I hadn't known what I was going to do when I’d showed up at Love's work, but she intrigues me. Even though I know for damn sure Ally won't need a whole lot of help, I know it’ll be a good excuse to have Love around, and make sure if Ally does end up needing more tutoring, she has someone like Love to help her. To be honest, though, I just want to know what makes Love tick. She makes me curious – the kind of curiosity that is a constant tugging inside. Maybe it was the way she looked at me last night.
"If you're going to just sit there while I work," I begin, turning my head fully to Love as she perches on top of one of the concrete parking blocks, "why don't you talk to me? Tell me about yourself?"
She sighs. "You like to talk a lot, don't you?"
I chuckle. So snarky. "Yeah," I reply. "Talking. It's a thing we humans do."

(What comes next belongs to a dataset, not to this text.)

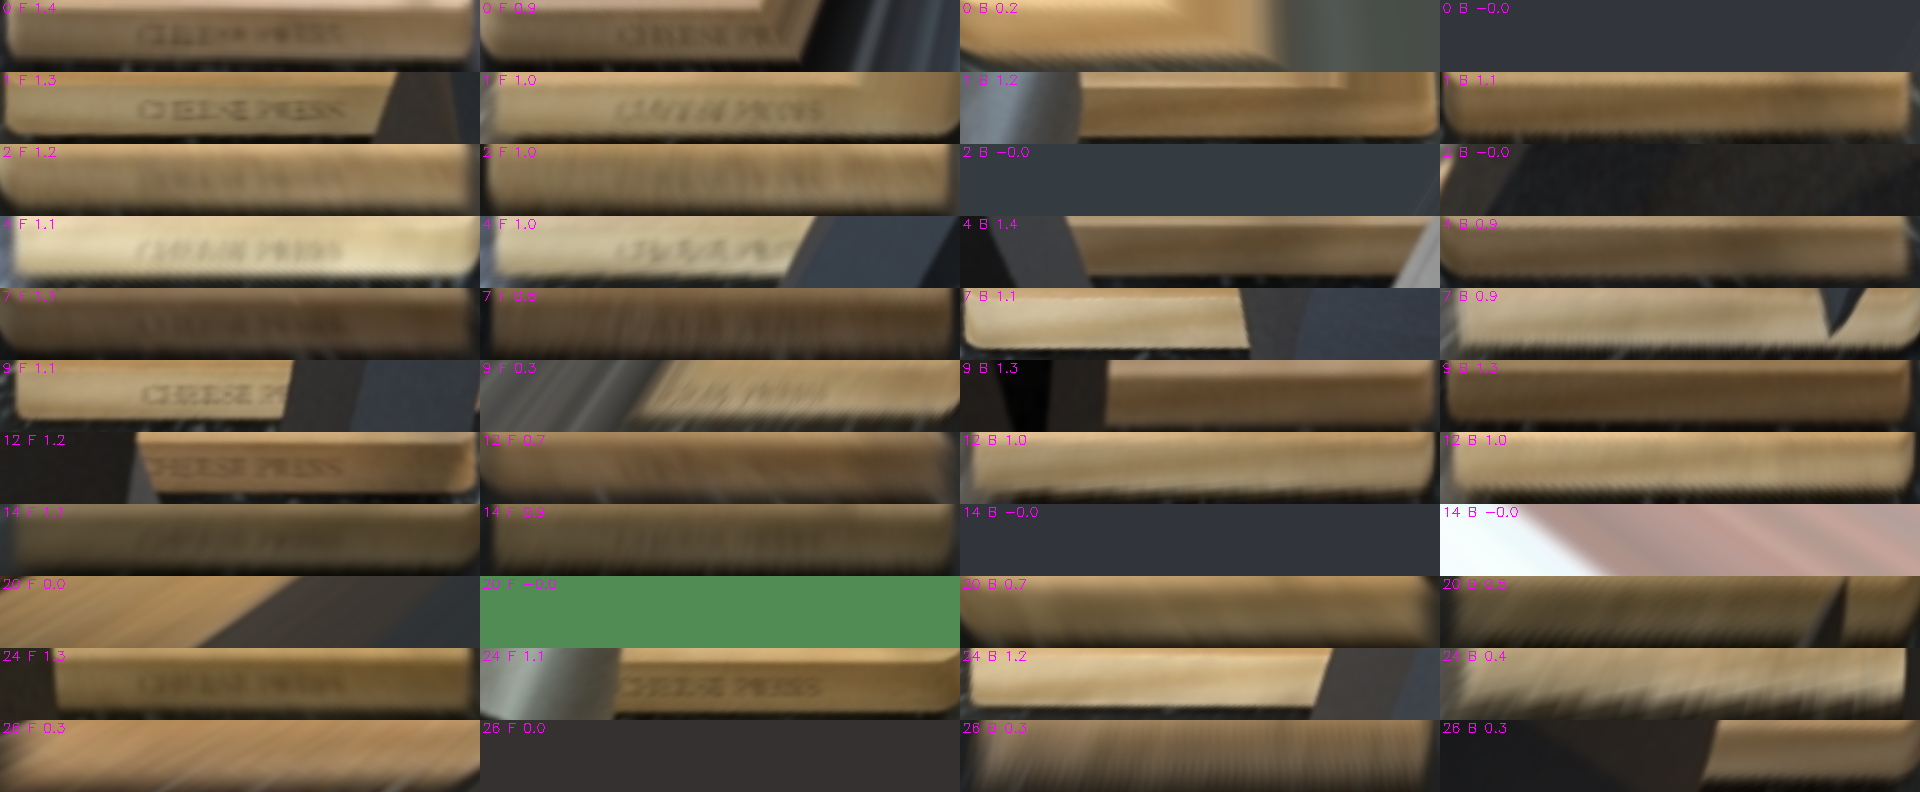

"There's not much to tell," she says. Her eyes shift to the left and then down.
"Hmmhmm, I call bullshit," I say, loosening another bolt. "There has to be something." It's like pulling teeth trying to get her to answer me. I imagine what it will feel like when she's open. Curiosity has me spellbound. I want to know how to get under her fucking skin. I'm not sure if she's trying to ignore me or if she's just obsessed with something I can't see on the ground in front of her.